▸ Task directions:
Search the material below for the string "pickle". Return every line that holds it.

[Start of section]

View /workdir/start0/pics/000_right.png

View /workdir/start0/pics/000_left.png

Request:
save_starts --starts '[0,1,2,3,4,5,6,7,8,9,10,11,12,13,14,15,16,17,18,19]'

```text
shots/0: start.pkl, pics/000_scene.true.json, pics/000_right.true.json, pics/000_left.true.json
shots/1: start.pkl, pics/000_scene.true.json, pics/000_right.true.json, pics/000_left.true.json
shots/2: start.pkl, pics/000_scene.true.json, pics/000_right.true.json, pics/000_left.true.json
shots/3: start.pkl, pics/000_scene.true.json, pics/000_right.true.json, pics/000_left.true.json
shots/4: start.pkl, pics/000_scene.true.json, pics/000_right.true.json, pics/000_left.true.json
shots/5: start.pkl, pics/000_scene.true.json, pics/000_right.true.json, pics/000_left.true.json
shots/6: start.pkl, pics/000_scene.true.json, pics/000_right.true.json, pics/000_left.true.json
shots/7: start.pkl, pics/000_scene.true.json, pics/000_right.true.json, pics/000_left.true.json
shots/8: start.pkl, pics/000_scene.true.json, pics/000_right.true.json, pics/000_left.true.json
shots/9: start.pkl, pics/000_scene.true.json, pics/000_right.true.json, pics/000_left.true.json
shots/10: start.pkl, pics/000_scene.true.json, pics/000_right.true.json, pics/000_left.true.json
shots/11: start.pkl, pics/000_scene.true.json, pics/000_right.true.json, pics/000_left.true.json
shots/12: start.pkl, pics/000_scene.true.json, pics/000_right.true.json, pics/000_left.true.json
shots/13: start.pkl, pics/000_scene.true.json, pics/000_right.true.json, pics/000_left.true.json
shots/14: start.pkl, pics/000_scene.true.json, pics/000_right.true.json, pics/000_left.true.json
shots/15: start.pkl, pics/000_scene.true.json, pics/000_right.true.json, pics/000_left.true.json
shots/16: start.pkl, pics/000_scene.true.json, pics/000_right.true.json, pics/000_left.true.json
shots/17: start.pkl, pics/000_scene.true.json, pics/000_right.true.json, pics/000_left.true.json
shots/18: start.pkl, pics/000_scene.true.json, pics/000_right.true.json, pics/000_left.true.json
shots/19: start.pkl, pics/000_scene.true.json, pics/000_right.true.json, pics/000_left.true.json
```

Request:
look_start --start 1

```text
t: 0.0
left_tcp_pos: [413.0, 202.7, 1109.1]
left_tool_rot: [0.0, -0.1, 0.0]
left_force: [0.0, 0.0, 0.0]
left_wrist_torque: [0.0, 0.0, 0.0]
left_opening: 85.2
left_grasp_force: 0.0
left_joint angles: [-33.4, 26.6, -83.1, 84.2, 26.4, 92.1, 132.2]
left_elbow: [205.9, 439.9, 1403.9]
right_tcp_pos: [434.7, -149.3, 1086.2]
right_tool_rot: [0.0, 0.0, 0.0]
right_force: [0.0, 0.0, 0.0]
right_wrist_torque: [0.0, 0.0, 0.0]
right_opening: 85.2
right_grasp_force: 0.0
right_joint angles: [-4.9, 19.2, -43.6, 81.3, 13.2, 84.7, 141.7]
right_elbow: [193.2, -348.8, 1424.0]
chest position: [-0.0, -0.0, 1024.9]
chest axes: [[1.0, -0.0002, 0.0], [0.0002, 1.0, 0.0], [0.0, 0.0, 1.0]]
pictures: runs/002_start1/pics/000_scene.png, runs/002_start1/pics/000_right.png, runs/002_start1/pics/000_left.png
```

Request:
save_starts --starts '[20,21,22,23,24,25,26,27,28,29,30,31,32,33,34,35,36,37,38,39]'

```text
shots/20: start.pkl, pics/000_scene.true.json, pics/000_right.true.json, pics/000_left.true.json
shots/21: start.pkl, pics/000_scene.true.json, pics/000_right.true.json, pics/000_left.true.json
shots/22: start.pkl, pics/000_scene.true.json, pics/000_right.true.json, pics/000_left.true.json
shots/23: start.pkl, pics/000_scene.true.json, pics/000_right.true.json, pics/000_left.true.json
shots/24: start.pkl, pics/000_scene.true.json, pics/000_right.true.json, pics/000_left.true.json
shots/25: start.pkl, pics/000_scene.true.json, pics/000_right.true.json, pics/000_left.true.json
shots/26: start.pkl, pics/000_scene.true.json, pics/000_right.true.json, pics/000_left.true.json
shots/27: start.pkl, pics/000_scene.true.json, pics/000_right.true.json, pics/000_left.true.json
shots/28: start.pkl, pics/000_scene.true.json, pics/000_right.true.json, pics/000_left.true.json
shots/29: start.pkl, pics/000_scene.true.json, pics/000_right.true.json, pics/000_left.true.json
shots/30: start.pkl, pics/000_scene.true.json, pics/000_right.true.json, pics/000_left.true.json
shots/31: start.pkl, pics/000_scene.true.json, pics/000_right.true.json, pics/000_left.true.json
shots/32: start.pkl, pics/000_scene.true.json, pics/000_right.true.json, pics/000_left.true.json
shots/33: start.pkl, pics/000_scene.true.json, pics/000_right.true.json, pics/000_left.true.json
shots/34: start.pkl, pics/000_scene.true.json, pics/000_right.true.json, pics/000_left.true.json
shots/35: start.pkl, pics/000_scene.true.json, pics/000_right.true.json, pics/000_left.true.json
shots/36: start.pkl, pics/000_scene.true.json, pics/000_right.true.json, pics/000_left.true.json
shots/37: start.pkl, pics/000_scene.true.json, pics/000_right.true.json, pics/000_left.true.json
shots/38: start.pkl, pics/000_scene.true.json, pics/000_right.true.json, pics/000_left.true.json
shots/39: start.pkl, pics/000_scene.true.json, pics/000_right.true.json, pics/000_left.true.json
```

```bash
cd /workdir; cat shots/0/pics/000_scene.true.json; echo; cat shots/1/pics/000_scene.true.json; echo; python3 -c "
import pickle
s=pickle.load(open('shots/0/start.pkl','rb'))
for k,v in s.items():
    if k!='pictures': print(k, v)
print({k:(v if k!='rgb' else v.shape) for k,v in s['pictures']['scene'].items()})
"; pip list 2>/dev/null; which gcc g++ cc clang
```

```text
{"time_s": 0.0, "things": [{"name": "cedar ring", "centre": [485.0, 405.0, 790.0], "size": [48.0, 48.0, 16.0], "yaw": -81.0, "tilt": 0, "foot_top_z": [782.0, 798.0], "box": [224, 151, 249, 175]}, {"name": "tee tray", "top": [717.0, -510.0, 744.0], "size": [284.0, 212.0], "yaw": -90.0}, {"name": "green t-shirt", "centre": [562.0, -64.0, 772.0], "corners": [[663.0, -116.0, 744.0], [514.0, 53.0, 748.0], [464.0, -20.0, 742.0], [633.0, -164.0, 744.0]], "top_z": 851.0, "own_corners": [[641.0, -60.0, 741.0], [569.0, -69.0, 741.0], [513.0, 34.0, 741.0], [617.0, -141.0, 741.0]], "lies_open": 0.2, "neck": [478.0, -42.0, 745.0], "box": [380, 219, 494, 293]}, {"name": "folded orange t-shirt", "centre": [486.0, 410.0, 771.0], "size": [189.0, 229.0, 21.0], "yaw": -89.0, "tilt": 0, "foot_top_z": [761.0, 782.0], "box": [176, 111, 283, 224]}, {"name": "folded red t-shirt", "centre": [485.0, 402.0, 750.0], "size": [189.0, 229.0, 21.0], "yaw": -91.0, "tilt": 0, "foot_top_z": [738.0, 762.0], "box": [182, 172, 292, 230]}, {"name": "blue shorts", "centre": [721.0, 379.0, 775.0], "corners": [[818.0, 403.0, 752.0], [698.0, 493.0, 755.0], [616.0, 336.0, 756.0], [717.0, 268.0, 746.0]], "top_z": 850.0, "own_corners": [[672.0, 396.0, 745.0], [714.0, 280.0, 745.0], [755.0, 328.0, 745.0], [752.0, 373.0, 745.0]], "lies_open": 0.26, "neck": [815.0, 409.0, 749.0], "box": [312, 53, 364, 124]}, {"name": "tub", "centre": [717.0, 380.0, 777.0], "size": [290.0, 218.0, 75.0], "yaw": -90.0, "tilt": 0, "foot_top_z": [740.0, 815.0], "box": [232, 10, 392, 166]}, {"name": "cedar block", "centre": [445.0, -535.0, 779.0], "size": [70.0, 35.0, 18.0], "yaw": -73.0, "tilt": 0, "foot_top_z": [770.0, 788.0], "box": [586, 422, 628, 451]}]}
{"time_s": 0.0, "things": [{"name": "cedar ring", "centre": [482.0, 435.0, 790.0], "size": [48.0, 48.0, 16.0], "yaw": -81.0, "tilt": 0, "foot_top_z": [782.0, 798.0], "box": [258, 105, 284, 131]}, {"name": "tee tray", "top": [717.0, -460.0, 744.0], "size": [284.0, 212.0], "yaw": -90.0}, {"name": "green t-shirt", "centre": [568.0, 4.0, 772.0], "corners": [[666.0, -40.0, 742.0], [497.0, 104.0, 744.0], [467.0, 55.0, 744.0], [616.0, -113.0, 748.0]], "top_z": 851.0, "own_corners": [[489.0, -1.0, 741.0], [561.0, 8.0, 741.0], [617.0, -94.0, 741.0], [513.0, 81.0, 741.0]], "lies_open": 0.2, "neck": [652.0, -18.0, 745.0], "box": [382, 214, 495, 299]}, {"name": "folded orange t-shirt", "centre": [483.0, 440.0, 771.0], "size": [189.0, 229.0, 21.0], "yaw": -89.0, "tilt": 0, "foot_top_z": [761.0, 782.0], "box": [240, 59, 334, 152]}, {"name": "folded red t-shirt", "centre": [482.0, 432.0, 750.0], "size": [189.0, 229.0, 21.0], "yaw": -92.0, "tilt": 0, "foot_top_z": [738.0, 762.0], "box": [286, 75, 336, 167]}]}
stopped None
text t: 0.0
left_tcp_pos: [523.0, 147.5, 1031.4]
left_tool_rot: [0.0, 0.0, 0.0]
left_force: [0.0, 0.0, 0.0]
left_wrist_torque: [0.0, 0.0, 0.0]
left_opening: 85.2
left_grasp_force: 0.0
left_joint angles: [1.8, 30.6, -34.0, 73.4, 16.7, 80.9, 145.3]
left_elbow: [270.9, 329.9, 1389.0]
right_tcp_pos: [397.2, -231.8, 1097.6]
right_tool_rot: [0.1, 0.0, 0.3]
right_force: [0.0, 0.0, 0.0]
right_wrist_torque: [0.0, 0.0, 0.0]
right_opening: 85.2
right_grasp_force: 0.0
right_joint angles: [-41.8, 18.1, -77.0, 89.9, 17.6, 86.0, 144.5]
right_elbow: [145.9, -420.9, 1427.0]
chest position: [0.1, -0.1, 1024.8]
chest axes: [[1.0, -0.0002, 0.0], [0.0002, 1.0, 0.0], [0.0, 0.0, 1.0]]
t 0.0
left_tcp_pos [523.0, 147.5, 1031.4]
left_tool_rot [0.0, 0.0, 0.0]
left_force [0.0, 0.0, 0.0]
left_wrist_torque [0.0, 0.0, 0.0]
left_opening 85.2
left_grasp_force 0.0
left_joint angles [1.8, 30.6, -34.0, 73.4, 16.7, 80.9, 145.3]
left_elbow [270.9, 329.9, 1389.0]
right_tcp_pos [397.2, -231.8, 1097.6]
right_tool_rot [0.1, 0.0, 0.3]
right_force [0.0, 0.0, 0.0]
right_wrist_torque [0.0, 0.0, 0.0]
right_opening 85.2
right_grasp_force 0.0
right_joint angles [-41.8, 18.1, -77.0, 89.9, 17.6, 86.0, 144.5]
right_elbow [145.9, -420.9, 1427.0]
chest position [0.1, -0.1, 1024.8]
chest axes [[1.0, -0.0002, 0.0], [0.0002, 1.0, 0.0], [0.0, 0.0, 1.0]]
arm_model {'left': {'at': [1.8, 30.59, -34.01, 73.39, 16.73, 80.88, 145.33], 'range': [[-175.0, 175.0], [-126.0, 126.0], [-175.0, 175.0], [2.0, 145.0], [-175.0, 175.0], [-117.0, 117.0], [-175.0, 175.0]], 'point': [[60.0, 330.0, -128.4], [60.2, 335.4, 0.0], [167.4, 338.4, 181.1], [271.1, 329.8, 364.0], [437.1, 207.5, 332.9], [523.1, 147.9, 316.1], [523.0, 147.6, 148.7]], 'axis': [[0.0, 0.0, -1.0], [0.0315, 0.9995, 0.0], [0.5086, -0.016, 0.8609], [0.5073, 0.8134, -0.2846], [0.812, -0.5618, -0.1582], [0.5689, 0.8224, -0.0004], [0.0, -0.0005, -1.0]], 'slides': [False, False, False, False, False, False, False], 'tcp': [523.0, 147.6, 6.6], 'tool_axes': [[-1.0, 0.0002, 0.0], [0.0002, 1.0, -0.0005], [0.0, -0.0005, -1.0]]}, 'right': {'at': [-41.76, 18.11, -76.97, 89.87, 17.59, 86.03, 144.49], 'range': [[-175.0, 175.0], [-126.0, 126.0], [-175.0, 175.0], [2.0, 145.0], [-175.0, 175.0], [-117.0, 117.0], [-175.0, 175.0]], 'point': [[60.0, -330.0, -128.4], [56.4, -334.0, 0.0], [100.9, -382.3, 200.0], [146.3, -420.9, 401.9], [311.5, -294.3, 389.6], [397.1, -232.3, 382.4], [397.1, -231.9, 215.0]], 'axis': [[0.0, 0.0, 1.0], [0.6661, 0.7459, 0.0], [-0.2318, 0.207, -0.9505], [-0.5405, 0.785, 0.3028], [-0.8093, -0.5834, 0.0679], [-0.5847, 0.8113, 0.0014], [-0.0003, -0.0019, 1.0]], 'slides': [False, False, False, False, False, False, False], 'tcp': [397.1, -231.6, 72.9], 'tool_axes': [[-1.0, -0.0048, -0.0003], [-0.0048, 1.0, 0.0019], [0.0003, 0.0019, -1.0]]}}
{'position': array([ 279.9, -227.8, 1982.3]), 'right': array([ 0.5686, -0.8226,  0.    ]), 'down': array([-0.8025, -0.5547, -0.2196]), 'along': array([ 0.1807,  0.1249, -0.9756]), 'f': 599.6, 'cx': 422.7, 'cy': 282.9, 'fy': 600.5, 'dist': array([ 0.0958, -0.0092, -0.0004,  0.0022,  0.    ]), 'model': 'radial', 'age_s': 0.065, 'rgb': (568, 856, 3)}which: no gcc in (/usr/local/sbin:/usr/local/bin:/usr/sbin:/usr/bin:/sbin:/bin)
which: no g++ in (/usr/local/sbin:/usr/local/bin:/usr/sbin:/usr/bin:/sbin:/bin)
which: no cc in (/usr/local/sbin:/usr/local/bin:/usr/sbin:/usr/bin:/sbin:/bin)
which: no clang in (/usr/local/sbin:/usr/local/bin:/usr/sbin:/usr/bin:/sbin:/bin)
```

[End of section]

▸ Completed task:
import pickle
s=pickle.load(open('shots/0/start.pkl','rb'))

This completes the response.